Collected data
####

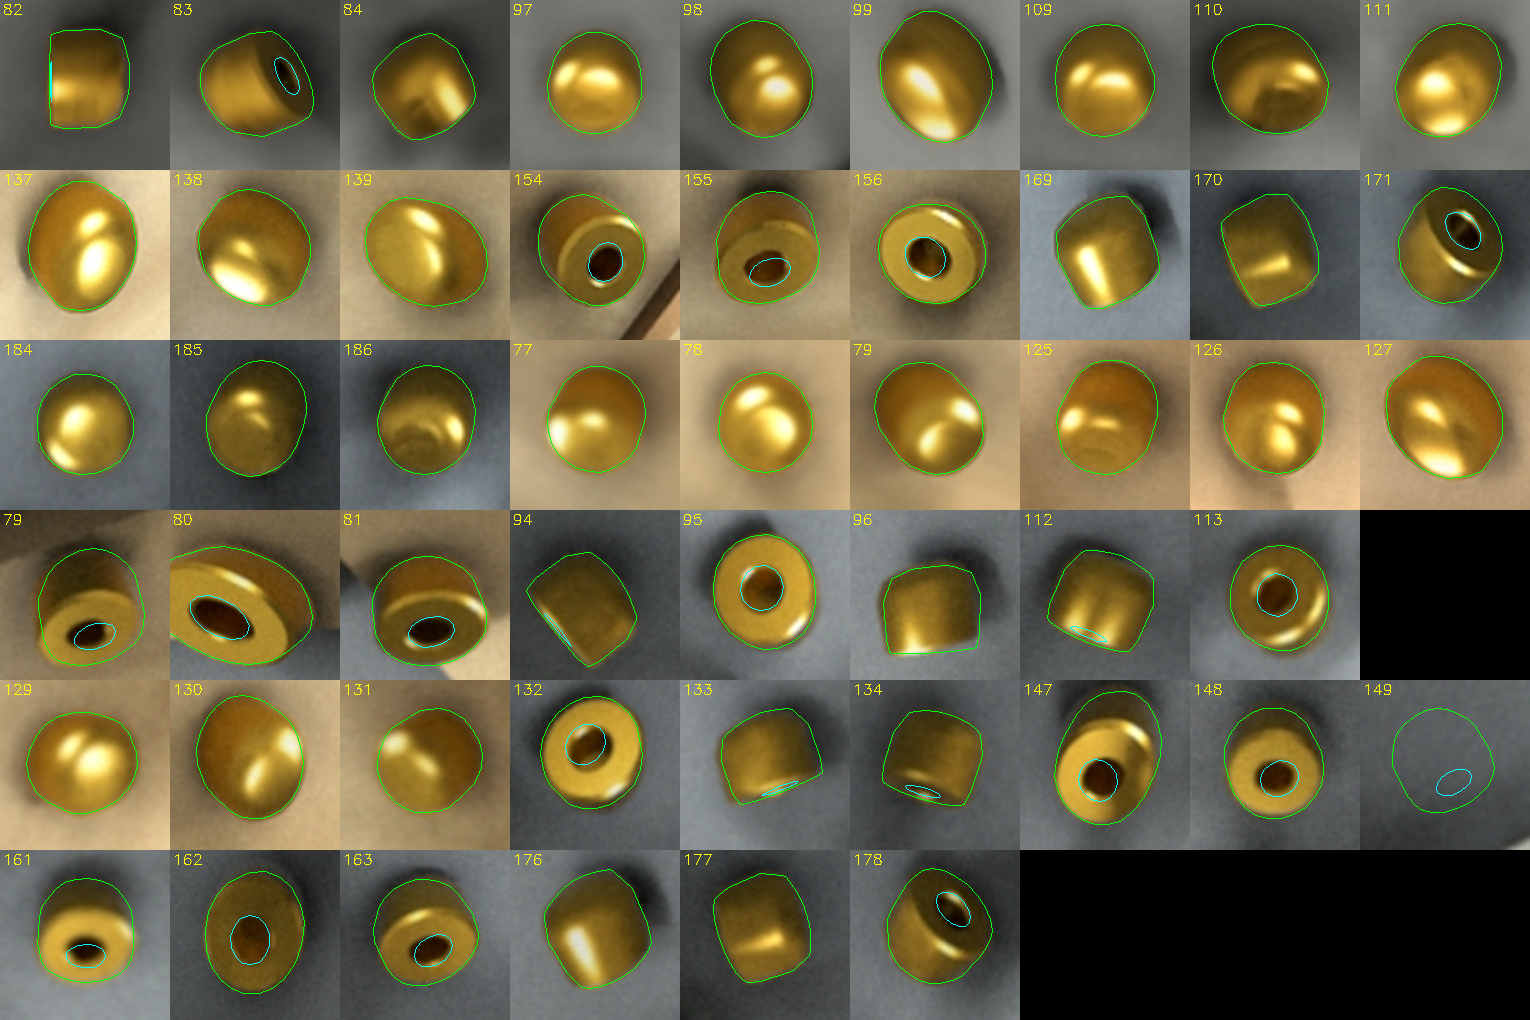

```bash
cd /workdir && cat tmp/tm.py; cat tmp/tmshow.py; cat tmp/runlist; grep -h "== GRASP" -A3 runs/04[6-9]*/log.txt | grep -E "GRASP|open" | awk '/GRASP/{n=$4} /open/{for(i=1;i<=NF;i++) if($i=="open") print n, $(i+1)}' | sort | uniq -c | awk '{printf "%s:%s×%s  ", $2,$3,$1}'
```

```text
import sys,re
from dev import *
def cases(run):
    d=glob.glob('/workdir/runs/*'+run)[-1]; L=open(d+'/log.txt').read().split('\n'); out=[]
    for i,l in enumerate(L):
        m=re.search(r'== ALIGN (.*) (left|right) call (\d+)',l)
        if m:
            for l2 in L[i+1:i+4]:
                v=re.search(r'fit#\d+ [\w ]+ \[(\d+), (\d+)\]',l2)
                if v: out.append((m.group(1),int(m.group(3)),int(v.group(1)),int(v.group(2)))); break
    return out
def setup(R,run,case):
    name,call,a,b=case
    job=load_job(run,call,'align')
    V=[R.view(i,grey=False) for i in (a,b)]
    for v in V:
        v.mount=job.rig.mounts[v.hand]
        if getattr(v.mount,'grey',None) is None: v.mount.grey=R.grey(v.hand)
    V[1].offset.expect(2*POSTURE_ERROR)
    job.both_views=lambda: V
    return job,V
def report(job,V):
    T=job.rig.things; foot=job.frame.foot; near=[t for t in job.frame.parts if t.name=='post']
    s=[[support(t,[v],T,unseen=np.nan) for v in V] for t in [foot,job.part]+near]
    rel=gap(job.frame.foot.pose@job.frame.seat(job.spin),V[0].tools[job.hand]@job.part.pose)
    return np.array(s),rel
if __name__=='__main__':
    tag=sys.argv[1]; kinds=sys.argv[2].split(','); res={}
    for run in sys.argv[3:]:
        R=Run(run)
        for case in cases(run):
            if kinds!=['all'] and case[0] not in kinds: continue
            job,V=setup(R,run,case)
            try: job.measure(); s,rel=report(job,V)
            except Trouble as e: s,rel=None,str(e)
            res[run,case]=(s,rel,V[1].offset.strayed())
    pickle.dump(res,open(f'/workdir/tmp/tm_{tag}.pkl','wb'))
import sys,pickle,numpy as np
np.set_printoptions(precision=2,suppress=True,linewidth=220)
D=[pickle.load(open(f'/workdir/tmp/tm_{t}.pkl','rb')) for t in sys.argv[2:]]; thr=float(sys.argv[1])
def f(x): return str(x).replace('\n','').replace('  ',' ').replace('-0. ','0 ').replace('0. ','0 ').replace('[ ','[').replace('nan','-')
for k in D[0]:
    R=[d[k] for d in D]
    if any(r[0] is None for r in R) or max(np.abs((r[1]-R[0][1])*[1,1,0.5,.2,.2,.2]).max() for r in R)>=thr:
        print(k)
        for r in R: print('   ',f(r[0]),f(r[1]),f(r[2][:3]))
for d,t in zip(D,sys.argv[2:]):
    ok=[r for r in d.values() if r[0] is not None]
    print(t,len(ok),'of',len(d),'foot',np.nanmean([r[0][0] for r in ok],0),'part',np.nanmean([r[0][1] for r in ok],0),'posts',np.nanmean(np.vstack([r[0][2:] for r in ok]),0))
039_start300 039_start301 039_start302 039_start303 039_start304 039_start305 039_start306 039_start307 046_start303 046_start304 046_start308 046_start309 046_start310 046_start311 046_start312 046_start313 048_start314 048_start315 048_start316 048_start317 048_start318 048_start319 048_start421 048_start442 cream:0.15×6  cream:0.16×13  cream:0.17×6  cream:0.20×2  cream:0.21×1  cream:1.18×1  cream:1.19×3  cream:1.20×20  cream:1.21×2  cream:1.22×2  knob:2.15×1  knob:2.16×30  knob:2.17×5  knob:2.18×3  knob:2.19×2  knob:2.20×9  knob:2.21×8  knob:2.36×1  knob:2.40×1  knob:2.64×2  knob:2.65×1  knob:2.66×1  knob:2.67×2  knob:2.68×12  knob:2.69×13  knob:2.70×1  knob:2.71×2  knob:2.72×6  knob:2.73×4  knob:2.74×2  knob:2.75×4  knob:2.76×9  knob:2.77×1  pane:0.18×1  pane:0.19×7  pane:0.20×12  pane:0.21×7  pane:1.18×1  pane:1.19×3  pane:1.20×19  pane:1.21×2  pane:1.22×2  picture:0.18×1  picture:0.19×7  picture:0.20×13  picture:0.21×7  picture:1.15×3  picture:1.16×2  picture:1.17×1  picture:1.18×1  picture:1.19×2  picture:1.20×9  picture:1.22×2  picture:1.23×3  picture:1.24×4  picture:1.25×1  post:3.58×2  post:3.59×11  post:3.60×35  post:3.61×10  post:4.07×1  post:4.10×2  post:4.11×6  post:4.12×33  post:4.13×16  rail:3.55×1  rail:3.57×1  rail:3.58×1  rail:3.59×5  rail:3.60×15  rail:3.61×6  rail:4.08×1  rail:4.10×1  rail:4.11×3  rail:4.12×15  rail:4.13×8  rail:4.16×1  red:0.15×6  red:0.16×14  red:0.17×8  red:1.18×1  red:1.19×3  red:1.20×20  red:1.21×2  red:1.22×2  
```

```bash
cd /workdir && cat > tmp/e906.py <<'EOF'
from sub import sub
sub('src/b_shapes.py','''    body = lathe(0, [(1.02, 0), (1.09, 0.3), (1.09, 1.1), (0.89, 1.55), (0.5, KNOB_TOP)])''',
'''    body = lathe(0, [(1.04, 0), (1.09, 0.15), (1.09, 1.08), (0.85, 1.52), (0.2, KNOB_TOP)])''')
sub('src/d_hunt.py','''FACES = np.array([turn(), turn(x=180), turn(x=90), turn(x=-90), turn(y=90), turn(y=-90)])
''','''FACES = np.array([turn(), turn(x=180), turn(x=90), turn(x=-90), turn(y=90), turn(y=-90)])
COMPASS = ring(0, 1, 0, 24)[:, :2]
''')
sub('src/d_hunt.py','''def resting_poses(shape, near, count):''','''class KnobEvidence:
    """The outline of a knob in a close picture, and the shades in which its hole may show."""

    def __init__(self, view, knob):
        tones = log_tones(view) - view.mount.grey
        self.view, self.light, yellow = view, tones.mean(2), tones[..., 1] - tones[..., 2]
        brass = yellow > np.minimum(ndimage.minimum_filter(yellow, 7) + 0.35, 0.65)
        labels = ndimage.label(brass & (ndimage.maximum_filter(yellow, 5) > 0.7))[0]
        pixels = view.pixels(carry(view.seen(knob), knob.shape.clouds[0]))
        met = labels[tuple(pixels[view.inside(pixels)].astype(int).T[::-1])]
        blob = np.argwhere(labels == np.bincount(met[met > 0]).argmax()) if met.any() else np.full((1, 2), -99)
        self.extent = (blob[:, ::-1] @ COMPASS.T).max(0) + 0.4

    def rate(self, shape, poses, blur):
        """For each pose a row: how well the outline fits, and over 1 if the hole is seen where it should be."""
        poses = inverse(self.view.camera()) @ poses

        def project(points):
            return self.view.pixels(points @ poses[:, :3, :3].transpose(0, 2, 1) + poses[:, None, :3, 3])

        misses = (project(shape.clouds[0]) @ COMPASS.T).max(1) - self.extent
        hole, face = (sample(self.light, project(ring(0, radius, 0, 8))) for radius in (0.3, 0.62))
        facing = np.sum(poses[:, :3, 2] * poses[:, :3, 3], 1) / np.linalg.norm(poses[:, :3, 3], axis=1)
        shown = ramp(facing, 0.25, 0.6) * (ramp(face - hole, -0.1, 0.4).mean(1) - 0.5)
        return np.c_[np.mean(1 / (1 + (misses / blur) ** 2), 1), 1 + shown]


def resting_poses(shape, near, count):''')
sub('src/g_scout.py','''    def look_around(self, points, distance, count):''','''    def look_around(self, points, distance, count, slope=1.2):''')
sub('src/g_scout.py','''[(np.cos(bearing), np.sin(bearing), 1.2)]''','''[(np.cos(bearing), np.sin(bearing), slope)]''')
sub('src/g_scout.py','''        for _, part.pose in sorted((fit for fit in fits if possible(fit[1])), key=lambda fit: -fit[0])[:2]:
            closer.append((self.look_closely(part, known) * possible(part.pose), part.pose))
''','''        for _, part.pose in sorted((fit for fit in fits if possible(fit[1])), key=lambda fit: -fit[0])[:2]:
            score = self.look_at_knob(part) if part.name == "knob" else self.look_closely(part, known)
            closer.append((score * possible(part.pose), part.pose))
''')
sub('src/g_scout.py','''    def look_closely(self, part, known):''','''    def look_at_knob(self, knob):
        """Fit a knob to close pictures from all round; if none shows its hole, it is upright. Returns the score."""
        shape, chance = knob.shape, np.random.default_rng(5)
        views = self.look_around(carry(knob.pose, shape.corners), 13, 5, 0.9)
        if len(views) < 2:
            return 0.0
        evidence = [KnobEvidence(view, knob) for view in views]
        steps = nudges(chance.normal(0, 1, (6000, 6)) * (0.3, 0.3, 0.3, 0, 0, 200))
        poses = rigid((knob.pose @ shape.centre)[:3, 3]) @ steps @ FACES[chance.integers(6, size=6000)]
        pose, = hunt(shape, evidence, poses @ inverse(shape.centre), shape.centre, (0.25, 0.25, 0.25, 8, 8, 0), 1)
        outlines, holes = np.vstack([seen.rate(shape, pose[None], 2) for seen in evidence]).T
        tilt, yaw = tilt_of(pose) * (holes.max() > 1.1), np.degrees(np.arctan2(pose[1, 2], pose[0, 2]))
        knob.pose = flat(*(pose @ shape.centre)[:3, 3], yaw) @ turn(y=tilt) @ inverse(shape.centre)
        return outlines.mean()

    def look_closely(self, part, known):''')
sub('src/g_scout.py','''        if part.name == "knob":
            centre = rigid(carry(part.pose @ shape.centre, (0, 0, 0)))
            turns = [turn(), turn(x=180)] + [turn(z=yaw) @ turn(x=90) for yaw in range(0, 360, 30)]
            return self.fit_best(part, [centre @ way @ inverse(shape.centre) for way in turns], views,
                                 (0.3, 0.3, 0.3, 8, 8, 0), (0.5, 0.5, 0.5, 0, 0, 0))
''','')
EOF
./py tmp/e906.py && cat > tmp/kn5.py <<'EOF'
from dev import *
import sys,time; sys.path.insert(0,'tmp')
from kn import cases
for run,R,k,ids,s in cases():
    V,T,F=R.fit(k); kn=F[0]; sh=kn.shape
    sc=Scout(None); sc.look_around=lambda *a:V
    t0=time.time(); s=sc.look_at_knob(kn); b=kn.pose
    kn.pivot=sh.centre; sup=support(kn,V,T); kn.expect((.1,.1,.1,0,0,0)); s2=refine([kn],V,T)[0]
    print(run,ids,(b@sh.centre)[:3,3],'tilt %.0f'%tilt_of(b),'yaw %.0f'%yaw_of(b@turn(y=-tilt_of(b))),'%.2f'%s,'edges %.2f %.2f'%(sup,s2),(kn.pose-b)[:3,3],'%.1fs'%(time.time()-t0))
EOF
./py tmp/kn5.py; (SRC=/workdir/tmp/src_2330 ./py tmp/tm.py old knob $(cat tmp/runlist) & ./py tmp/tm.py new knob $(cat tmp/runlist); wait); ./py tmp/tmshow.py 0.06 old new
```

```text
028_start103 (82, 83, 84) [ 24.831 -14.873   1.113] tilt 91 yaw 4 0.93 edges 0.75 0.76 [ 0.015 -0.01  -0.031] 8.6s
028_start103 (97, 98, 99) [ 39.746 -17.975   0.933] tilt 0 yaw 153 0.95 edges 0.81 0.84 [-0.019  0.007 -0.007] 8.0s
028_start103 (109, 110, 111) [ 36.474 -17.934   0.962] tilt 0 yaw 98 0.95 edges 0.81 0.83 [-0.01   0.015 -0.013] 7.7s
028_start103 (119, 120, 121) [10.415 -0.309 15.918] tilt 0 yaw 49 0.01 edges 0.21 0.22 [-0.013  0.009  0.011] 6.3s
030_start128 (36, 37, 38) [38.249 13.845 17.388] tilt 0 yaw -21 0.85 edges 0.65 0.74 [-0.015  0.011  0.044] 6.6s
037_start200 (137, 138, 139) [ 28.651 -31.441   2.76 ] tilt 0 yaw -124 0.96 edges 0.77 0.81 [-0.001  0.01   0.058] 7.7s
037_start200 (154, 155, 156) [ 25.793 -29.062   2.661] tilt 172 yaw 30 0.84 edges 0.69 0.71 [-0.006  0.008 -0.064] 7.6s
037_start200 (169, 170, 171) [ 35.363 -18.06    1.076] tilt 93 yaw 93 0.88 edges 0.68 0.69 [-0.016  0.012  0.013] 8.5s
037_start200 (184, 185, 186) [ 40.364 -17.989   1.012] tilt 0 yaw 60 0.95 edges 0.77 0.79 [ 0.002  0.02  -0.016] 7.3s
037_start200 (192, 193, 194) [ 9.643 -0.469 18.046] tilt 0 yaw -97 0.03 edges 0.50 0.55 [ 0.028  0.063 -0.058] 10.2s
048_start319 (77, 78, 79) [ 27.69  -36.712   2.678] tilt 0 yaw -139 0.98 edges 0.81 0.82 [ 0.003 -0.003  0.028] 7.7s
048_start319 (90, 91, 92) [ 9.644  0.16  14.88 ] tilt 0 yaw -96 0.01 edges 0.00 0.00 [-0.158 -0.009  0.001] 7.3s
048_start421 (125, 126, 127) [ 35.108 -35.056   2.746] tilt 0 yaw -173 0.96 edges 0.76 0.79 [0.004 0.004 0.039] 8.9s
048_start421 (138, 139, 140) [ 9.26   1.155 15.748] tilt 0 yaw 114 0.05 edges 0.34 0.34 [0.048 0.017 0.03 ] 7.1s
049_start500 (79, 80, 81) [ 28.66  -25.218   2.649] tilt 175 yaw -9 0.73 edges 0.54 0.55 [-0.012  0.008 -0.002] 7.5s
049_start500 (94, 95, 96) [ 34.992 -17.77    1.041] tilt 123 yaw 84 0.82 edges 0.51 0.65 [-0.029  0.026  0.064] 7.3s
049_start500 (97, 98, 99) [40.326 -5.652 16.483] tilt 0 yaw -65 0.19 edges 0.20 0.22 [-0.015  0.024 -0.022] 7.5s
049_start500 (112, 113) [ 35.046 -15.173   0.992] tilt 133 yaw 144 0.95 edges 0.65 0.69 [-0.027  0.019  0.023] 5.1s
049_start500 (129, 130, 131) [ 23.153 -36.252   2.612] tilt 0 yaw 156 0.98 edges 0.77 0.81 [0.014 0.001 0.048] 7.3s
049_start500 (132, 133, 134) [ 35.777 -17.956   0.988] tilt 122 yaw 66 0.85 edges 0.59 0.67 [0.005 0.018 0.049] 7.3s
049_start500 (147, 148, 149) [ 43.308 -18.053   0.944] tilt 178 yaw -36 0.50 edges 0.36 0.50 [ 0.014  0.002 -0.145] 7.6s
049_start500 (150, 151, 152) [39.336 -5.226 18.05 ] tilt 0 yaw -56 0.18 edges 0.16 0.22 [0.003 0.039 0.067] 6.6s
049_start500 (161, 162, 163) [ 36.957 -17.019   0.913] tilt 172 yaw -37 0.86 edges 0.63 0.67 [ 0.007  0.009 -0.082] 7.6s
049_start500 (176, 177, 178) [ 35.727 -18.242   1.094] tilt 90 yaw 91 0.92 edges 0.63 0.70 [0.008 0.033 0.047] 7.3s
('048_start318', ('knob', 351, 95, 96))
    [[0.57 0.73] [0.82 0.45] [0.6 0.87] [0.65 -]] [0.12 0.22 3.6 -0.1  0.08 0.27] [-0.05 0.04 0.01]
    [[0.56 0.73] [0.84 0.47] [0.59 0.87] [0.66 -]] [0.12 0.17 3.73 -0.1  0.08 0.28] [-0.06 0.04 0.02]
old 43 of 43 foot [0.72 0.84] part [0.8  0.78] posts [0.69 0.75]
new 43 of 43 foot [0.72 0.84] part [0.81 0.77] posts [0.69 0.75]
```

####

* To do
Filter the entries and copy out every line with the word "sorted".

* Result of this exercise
sub('src/g_scout.py','''        for _, part.pose in sorted((fit for fit in fits if possible(fit[1])), key=lambda fit: -fit[0])[:2]:
''','''        for _, part.pose in sorted((fit for fit in fits if possible(fit[1])), key=lambda fit: -fit[0])[:2]:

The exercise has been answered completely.